ORIGIN '~beta/betadbc/betadbc-odbc'; -- program: Descriptor -- (# sqlCon: @connection; stmt: @sqlCon.directSqlStatement; studioName,studioAddr: @text do (2->arguments,3->arguments,4->arguments)->sqlCon.open; 'studioName' ->sqlCon.declareText (# set:: (# do value->studioName #); get:: (# do studioName[]->value[] #) #); 'studioaddr' ->sqlCon.declareText (# set:: (# do value->studioAddr #); get:: (# do studioAddr[]->value[] #) #); 'Input a studio name: '->puttext; getLine->studioName.puttext; ' and address: '->puttext; getLine->studioAddr.puttext; 'INSERT INTO Studio(name, address) VALUES (:studioName, :studioAddr)' ->stmt.open; stmt.getExpanded->putline; stmt.close; sqlCon.close #)

3.6 Embedded SQL - Fetching Results

Suppose that we are executing a statement that return a result. Embedded SQL can then also be used to fetch results directly into shared variables. In BetaDBC this is done through the use of the scan pattern. Suppose we are executing

'SELECT MovieExec.name, netWorth FROM Studio, MovieExec WHERE presCNo = certNo AND Studio.name = :studioName'

Then,

':presName :presNetWorth'->(stmt.execute).scan(# ... #)

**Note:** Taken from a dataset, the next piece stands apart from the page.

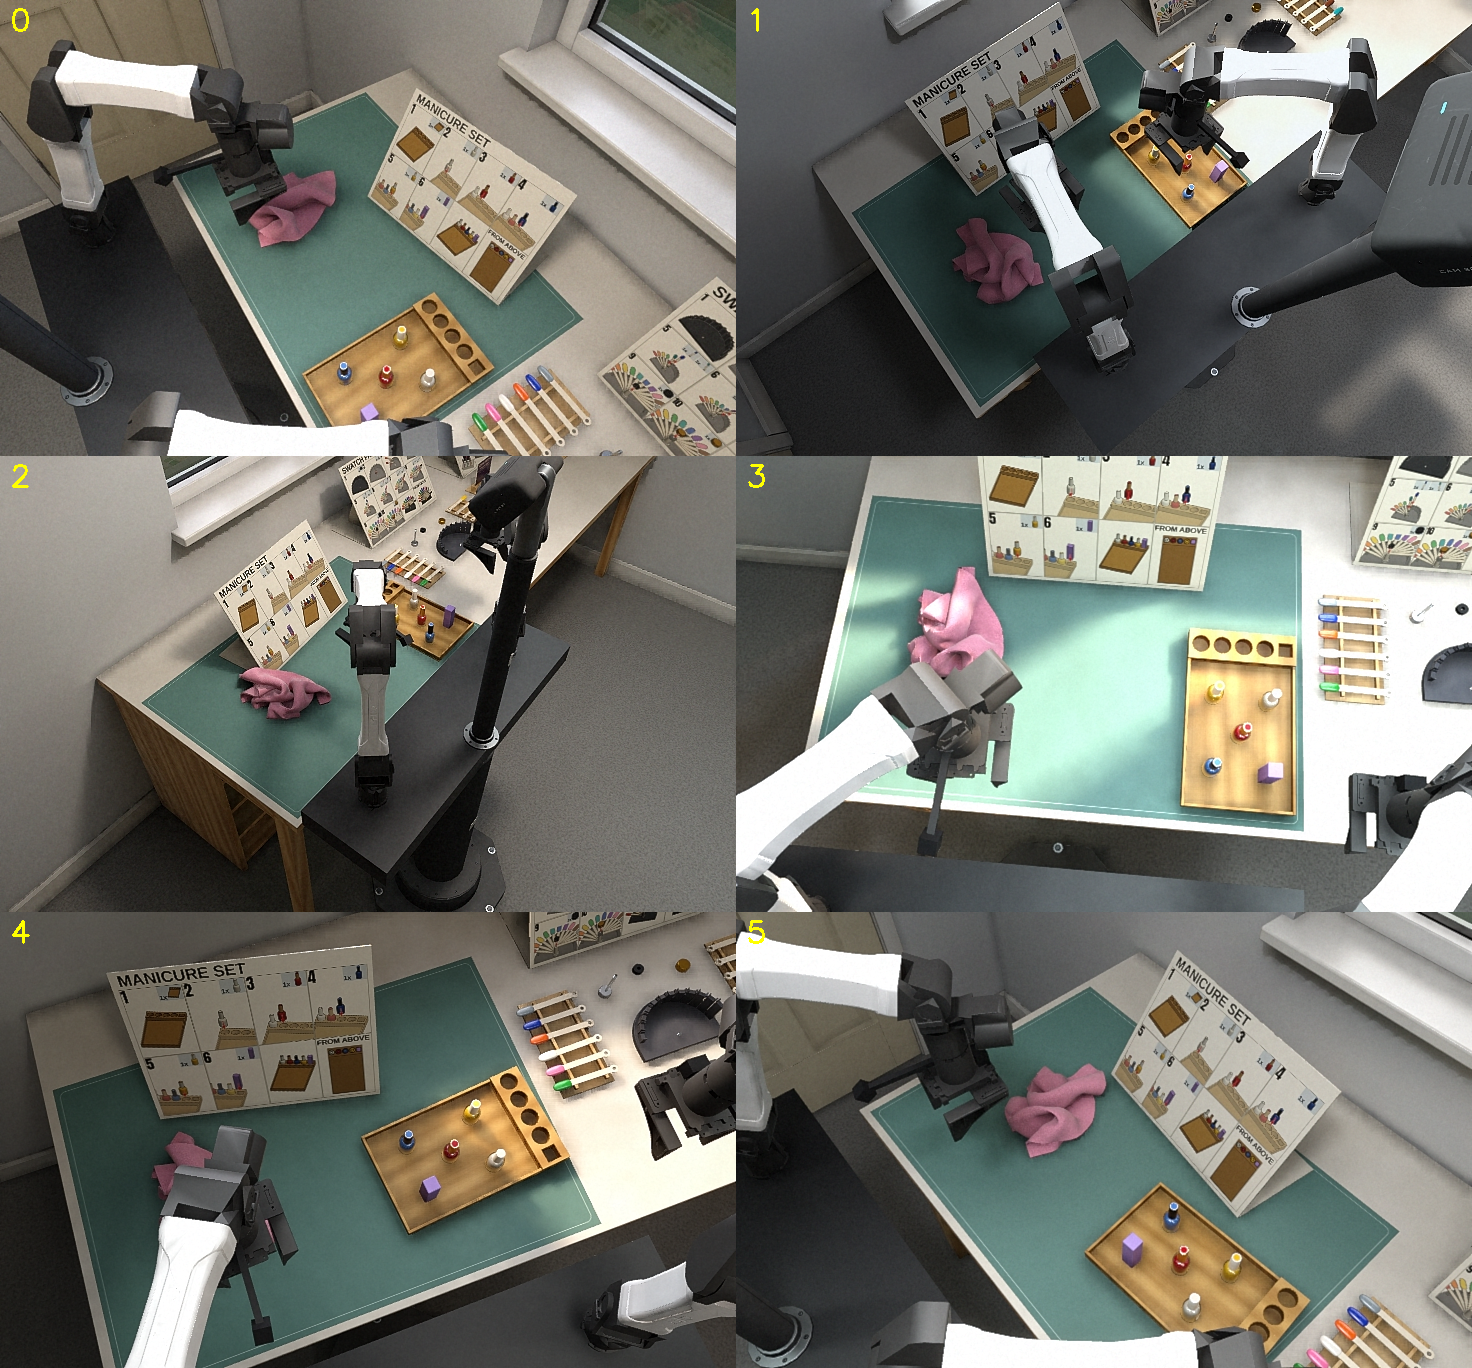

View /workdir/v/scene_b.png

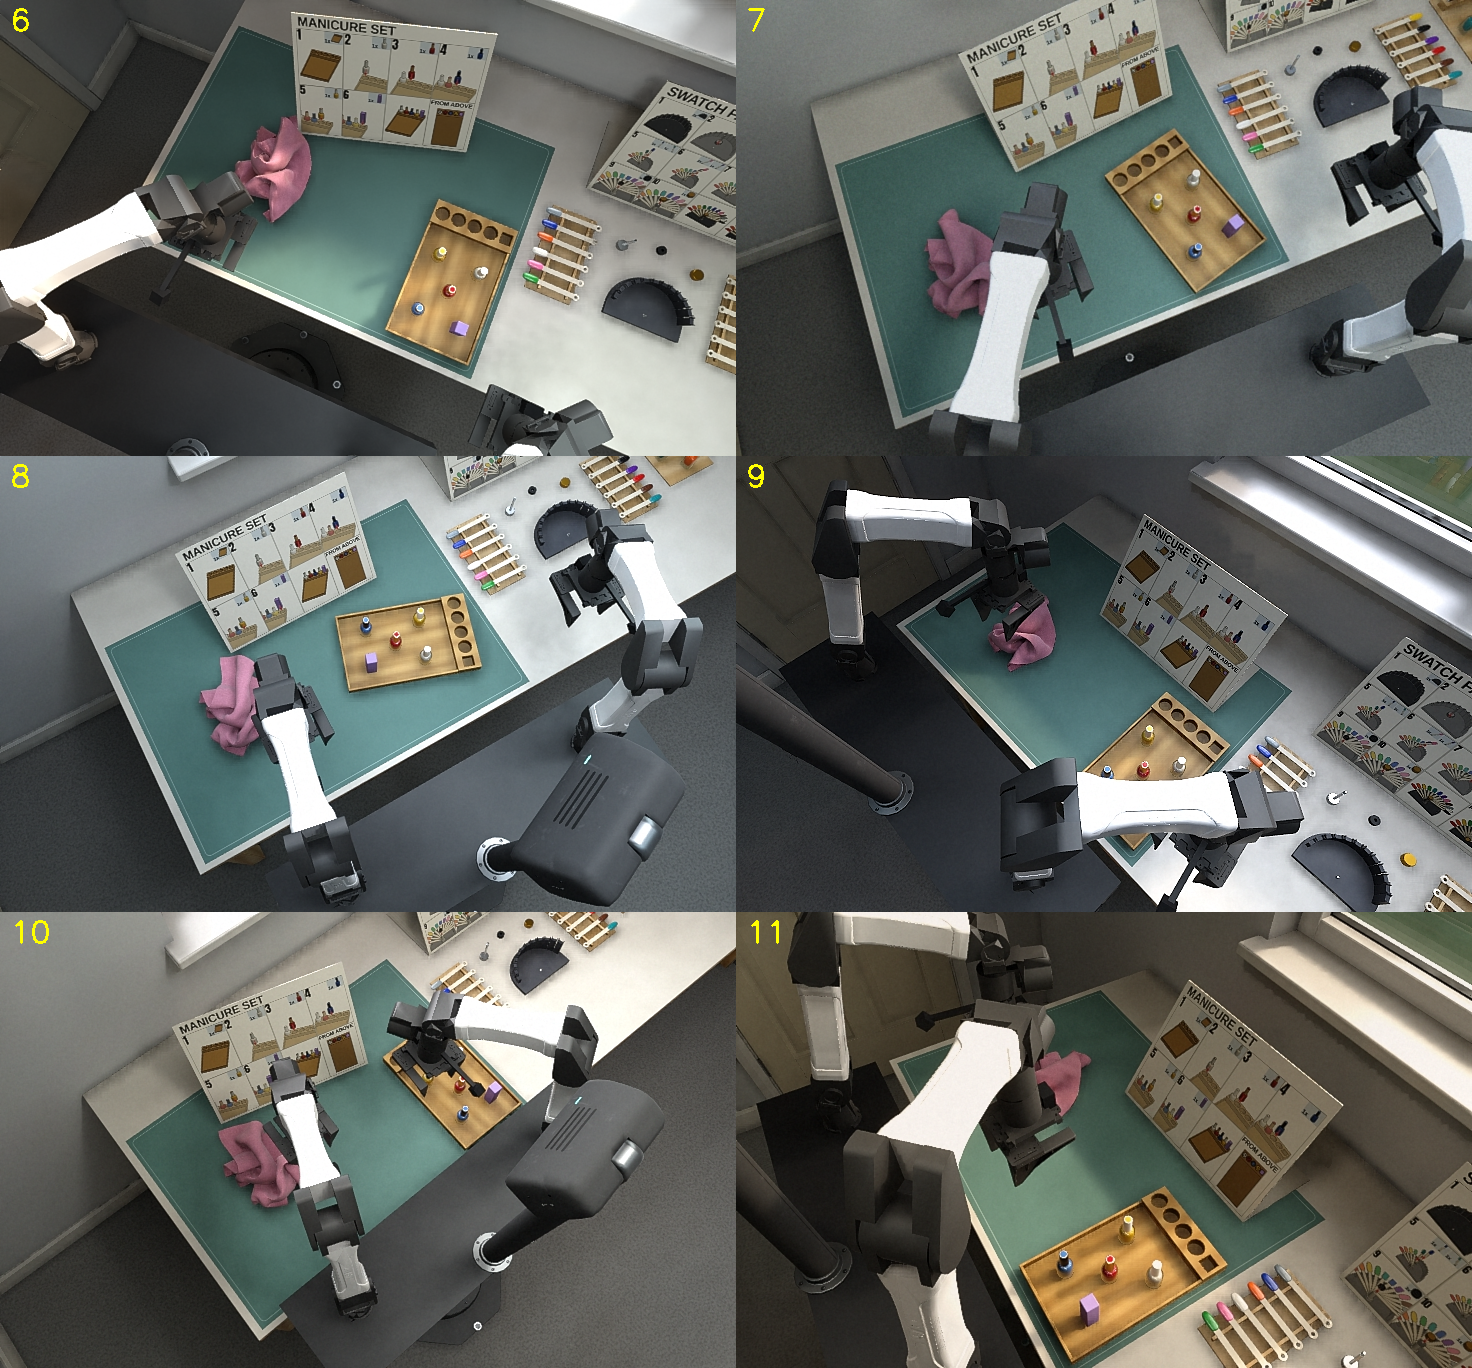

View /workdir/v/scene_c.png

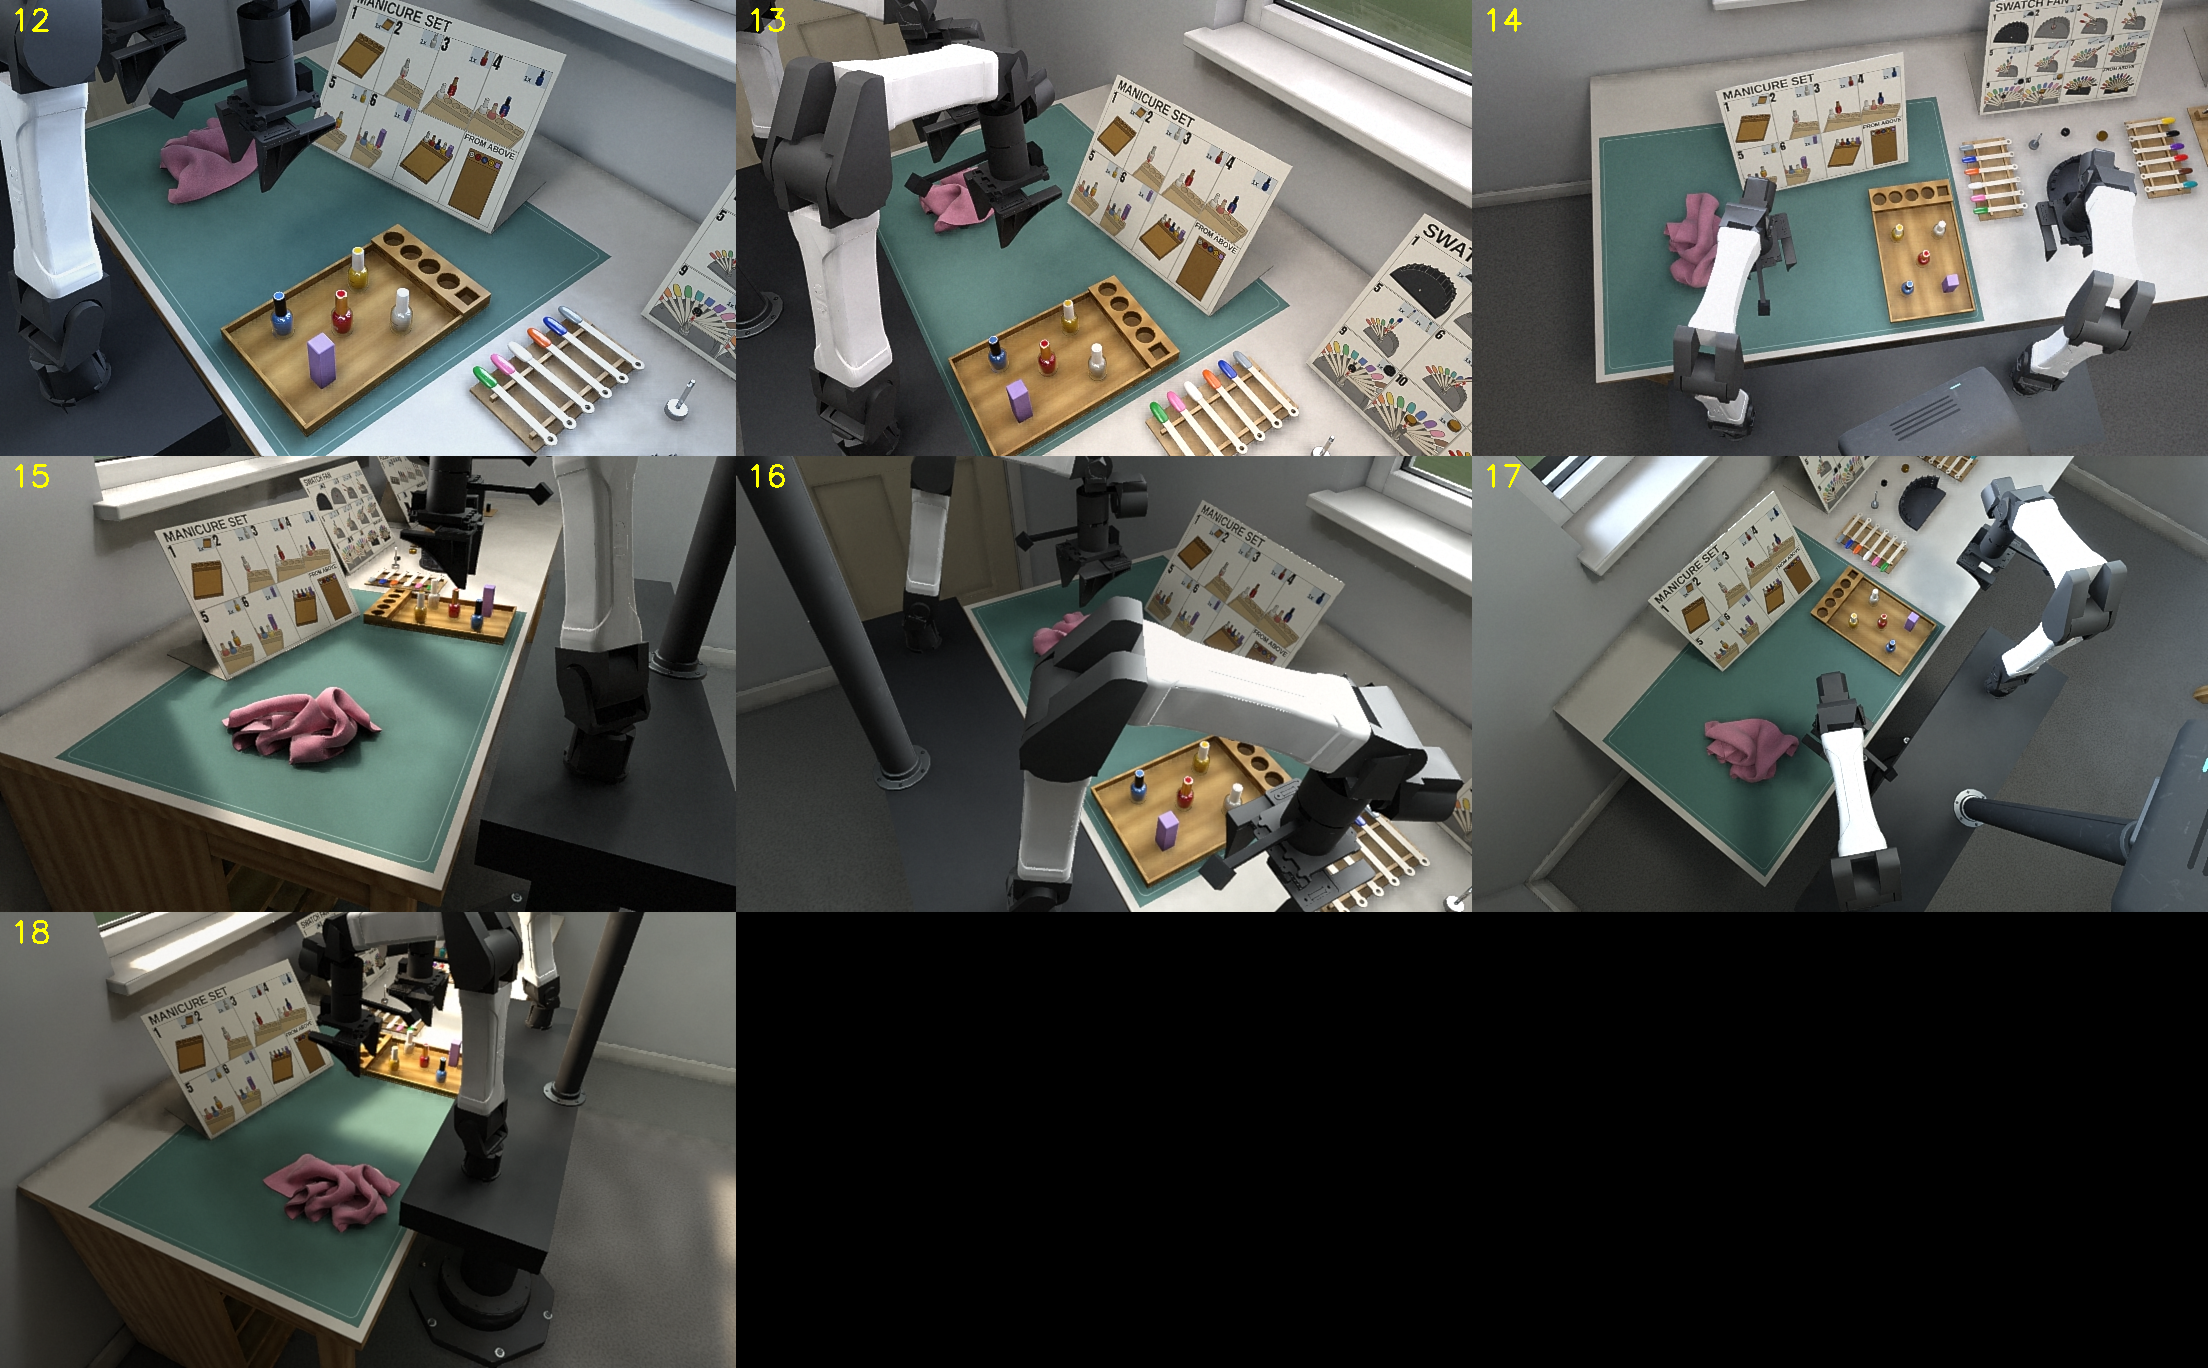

will cause the first column in each result tuple to be assigned to the shared integer variable "presName", and the second column to "presNetWorth". The full code is shown below:

ORIGIN '~beta/betadbc/betadbc-odbc'; INCLUDE '~beta/basiclib/formatio'; -- program: Descriptor -- (# sqlCon: @connection; stmt: @sqlCon.directSqlStatement; studioName,presName: @text; presNetWorth: @integer do 'studioName' ->sqlCon.declareText (# set:: (# do value->studioName #); get:: (# do studioName[]->value[] #) #); 'presName' ->sqlCon.declareText (# set:: (# do value->presName #); get:: (# do presName[]->value[] #) #); 'presNetWorth' ->sqlCon.declareInteger (# set:: (# do value->presNetWorth #); get:: (# do presNetWorth->value #) #); (2->arguments,3->arguments,4->arguments)->sqlCon.open; 'Input a studio name: '->puttext; getLine->studioName.puttext; 'SELECT MovieExec.name, netWorth FROM Studio, MovieExec WHERE presCNo = certNo AND Studio.name = :studioName' ->stmt.open; stmt.getExpanded->putline; ':presName :presNetWorth' ->(stmt.execute).scan (# do 'The net worth of the president %s \nof %s is %i $\n' ->putFormat (# do presName[]->s; studioName[]->s; presNetWorth->i #) #); stmt.close; sqlCon.close #)

3.7 An Ad-hoc Query Evaluator

We now have most of the building blocks to create an ad-hoc query evaluator, i.e., a program that connects to a data source and in a loop prompts for SQL statements that are to be executed on this data source. The following implements such a program.

As long as the user inputs anything but an empty line this input is sent to the data source as an SQL statement:

getline->stmt; (if (stmt).empty then leave L if); stmt.execute->res[];

If successful, the result is examined. First the column information of the resultSet is extracted:

(for j: res.columnCount repeat '%s: %s\t'->putFormat (# do (j->res.getColumn).name[]->s; (j->res.getColumn).dataTypeName[]->s #) for);

Each resultSet has a columnCount yielding the number of columns in the resultSet. For each column, information such as name and dataTypeName (a DBMS specific datatype name) may be retrieved.

If the columnCount is non-zero, the results are fetched:

(if res.columnCount > 0 then res.scan (# do (for i: res.columnCount repeat (if (i->res.getColumn).DataType## // text## then current.s->puttext // integerObject## then current.i->putint // realObject## then current.f->putreal // booleanObject## then (if current.b then 'true'->puttext; else 'false'->puttext if) // time## then current.t->puttime else 'Unknown data type!!!'->puttext if); '\t'->puttext for); newline #) else 'DML/DDL statement executed successfully!'->putLine if)

Again the information about columns in the resultSet is used. By evaluating

(i->res.getColumn).DataType##

the BETA pattern corresponding to the SQL datatype in column i is found.